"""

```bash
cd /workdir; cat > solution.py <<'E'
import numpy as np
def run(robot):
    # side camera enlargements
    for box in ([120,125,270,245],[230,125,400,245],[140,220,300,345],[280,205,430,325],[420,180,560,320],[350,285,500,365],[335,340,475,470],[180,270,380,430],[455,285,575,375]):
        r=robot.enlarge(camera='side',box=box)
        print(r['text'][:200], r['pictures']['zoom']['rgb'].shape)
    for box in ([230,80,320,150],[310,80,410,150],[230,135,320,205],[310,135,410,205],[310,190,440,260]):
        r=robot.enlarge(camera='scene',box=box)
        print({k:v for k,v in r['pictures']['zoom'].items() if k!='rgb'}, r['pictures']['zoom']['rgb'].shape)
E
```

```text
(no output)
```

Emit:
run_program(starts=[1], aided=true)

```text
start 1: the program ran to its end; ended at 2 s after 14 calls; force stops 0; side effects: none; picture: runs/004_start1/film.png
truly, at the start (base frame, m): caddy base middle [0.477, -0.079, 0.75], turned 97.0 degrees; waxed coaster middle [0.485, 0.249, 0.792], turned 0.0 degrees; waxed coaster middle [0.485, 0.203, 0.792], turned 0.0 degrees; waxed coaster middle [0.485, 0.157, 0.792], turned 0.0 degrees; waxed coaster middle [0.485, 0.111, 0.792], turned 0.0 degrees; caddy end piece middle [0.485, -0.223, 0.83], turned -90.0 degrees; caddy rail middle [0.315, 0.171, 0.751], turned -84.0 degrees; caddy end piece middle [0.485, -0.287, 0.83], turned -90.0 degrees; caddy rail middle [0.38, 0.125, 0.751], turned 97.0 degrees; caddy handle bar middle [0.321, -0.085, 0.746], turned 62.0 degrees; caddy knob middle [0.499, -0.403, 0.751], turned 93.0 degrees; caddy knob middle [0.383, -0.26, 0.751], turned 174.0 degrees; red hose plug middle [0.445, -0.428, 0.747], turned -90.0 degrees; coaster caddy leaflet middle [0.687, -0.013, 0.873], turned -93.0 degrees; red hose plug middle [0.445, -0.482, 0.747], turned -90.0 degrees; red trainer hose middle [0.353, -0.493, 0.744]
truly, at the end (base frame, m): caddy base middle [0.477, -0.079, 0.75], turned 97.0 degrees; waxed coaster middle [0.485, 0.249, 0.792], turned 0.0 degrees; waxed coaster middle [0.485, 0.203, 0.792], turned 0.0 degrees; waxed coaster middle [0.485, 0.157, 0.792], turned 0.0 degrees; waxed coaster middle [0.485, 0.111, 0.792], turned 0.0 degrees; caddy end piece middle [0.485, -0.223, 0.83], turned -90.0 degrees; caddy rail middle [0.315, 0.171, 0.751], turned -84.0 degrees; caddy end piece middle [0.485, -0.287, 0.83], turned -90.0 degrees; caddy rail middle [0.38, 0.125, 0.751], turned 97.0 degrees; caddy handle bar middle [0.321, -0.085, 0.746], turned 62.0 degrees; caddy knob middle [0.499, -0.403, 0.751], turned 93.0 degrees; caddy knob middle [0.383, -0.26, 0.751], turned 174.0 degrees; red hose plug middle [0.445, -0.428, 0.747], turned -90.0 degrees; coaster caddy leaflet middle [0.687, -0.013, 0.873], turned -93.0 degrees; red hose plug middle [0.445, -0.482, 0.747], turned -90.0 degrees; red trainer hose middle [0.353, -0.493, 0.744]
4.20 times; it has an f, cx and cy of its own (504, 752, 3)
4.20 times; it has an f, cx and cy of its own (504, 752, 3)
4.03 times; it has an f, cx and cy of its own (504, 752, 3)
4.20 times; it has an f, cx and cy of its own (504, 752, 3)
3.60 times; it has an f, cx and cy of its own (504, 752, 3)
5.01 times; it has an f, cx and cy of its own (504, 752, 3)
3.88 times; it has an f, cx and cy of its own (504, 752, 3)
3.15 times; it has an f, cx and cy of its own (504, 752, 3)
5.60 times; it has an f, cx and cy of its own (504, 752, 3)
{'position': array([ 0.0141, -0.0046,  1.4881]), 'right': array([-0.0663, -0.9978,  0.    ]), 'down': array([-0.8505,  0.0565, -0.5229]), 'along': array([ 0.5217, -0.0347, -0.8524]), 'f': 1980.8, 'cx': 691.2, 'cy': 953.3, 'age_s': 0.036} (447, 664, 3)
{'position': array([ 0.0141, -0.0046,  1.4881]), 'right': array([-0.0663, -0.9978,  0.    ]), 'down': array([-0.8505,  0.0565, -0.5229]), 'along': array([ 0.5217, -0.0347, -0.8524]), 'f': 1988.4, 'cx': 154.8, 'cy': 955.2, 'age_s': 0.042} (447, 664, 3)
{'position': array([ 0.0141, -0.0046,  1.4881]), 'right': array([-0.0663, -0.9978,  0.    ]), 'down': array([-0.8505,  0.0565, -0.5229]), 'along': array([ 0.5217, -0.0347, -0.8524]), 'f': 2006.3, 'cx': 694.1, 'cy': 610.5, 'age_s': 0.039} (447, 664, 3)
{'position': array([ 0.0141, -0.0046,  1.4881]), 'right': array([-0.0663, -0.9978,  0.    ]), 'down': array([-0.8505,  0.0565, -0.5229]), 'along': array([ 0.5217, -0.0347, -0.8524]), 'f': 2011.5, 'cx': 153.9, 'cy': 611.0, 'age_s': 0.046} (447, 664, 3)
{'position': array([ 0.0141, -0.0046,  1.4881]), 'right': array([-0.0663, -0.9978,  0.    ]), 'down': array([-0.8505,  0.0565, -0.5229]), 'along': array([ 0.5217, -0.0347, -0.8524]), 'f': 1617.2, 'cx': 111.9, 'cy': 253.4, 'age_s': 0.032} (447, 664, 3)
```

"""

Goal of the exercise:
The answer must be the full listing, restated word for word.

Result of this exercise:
```bash
cd /workdir; cat > solution.py <<'E'
import numpy as np
def run(robot):
    # side camera enlargements
    for box in ([120,125,270,245],[230,125,400,245],[140,220,300,345],[280,205,430,325],[420,180,560,320],[350,285,500,365],[335,340,475,470],[180,270,380,430],[455,285,575,375]):
        r=robot.enlarge(camera='side',box=box)
        print(r['text'][:200], r['pictures']['zoom']['rgb'].shape)
    for box in ([230,80,320,150],[310,80,410,150],[230,135,320,205],[310,135,410,205],[310,190,440,260]):
        r=robot.enlarge(camera='scene',box=box)
        print({k:v for k,v in r['pictures']['zoom'].items() if k!='rgb'}, r['pictures']['zoom']['rgb'].shape)
E
```

```text
(no output)
```

Emit:
run_program(starts=[1], aided=true)

```text
start 1: the program ran to its end; ended at 2 s after 14 calls; force stops 0; side effects: none; picture: runs/004_start1/film.png
truly, at the start (base frame, m): caddy base middle [0.477, -0.079, 0.75], turned 97.0 degrees; waxed coaster middle [0.485, 0.249, 0.792], turned 0.0 degrees; waxed coaster middle [0.485, 0.203, 0.792], turned 0.0 degrees; waxed coaster middle [0.485, 0.157, 0.792], turned 0.0 degrees; waxed coaster middle [0.485, 0.111, 0.792], turned 0.0 degrees; caddy end piece middle [0.485, -0.223, 0.83], turned -90.0 degrees; caddy rail middle [0.315, 0.171, 0.751], turned -84.0 degrees; caddy end piece middle [0.485, -0.287, 0.83], turned -90.0 degrees; caddy rail middle [0.38, 0.125, 0.751], turned 97.0 degrees; caddy handle bar middle [0.321, -0.085, 0.746], turned 62.0 degrees; caddy knob middle [0.499, -0.403, 0.751], turned 93.0 degrees; caddy knob middle [0.383, -0.26, 0.751], turned 174.0 degrees; red hose plug middle [0.445, -0.428, 0.747], turned -90.0 degrees; coaster caddy leaflet middle [0.687, -0.013, 0.873], turned -93.0 degrees; red hose plug middle [0.445, -0.482, 0.747], turned -90.0 degrees; red trainer hose middle [0.353, -0.493, 0.744]
truly, at the end (base frame, m): caddy base middle [0.477, -0.079, 0.75], turned 97.0 degrees; waxed coaster middle [0.485, 0.249, 0.792], turned 0.0 degrees; waxed coaster middle [0.485, 0.203, 0.792], turned 0.0 degrees; waxed coaster middle [0.485, 0.157, 0.792], turned 0.0 degrees; waxed coaster middle [0.485, 0.111, 0.792], turned 0.0 degrees; caddy end piece middle [0.485, -0.223, 0.83], turned -90.0 degrees; caddy rail middle [0.315, 0.171, 0.751], turned -84.0 degrees; caddy end piece middle [0.485, -0.287, 0.83], turned -90.0 degrees; caddy rail middle [0.38, 0.125, 0.751], turned 97.0 degrees; caddy handle bar middle [0.321, -0.085, 0.746], turned 62.0 degrees; caddy knob middle [0.499, -0.403, 0.751], turned 93.0 degrees; caddy knob middle [0.383, -0.26, 0.751], turned 174.0 degrees; red hose plug middle [0.445, -0.428, 0.747], turned -90.0 degrees; coaster caddy leaflet middle [0.687, -0.013, 0.873], turned -93.0 degrees; red hose plug middle [0.445, -0.482, 0.747], turned -90.0 degrees; red trainer hose middle [0.353, -0.493, 0.744]
4.20 times; it has an f, cx and cy of its own (504, 752, 3)
4.20 times; it has an f, cx and cy of its own (504, 752, 3)
4.03 times; it has an f, cx and cy of its own (504, 752, 3)
4.20 times; it has an f, cx and cy of its own (504, 752, 3)
3.60 times; it has an f, cx and cy of its own (504, 752, 3)
5.01 times; it has an f, cx and cy of its own (504, 752, 3)
3.88 times; it has an f, cx and cy of its own (504, 752, 3)
3.15 times; it has an f, cx and cy of its own (504, 752, 3)
5.60 times; it has an f, cx and cy of its own (504, 752, 3)
{'position': array([ 0.0141, -0.0046,  1.4881]), 'right': array([-0.0663, -0.9978,  0.    ]), 'down': array([-0.8505,  0.0565, -0.5229]), 'along': array([ 0.5217, -0.0347, -0.8524]), 'f': 1980.8, 'cx': 691.2, 'cy': 953.3, 'age_s': 0.036} (447, 664, 3)
{'position': array([ 0.0141, -0.0046,  1.4881]), 'right': array([-0.0663, -0.9978,  0.    ]), 'down': array([-0.8505,  0.0565, -0.5229]), 'along': array([ 0.5217, -0.0347, -0.8524]), 'f': 1988.4, 'cx': 154.8, 'cy': 955.2, 'age_s': 0.042} (447, 664, 3)
{'position': array([ 0.0141, -0.0046,  1.4881]), 'right': array([-0.0663, -0.9978,  0.    ]), 'down': array([-0.8505,  0.0565, -0.5229]), 'along': array([ 0.5217, -0.0347, -0.8524]), 'f': 2006.3, 'cx': 694.1, 'cy': 610.5, 'age_s': 0.039} (447, 664, 3)
{'position': array([ 0.0141, -0.0046,  1.4881]), 'right': array([-0.0663, -0.9978,  0.    ]), 'down': array([-0.8505,  0.0565, -0.5229]), 'along': array([ 0.5217, -0.0347, -0.8524]), 'f': 2011.5, 'cx': 153.9, 'cy': 611.0, 'age_s': 0.046} (447, 664, 3)
{'position': array([ 0.0141, -0.0046,  1.4881]), 'right': array([-0.0663, -0.9978,  0.    ]), 'down': array([-0.8505,  0.0565, -0.5229]), 'along': array([ 0.5217, -0.0347, -0.8524]), 'f': 1617.2, 'cx': 111.9, 'cy': 253.4, 'age_s': 0.032} (447, 664, 3)
```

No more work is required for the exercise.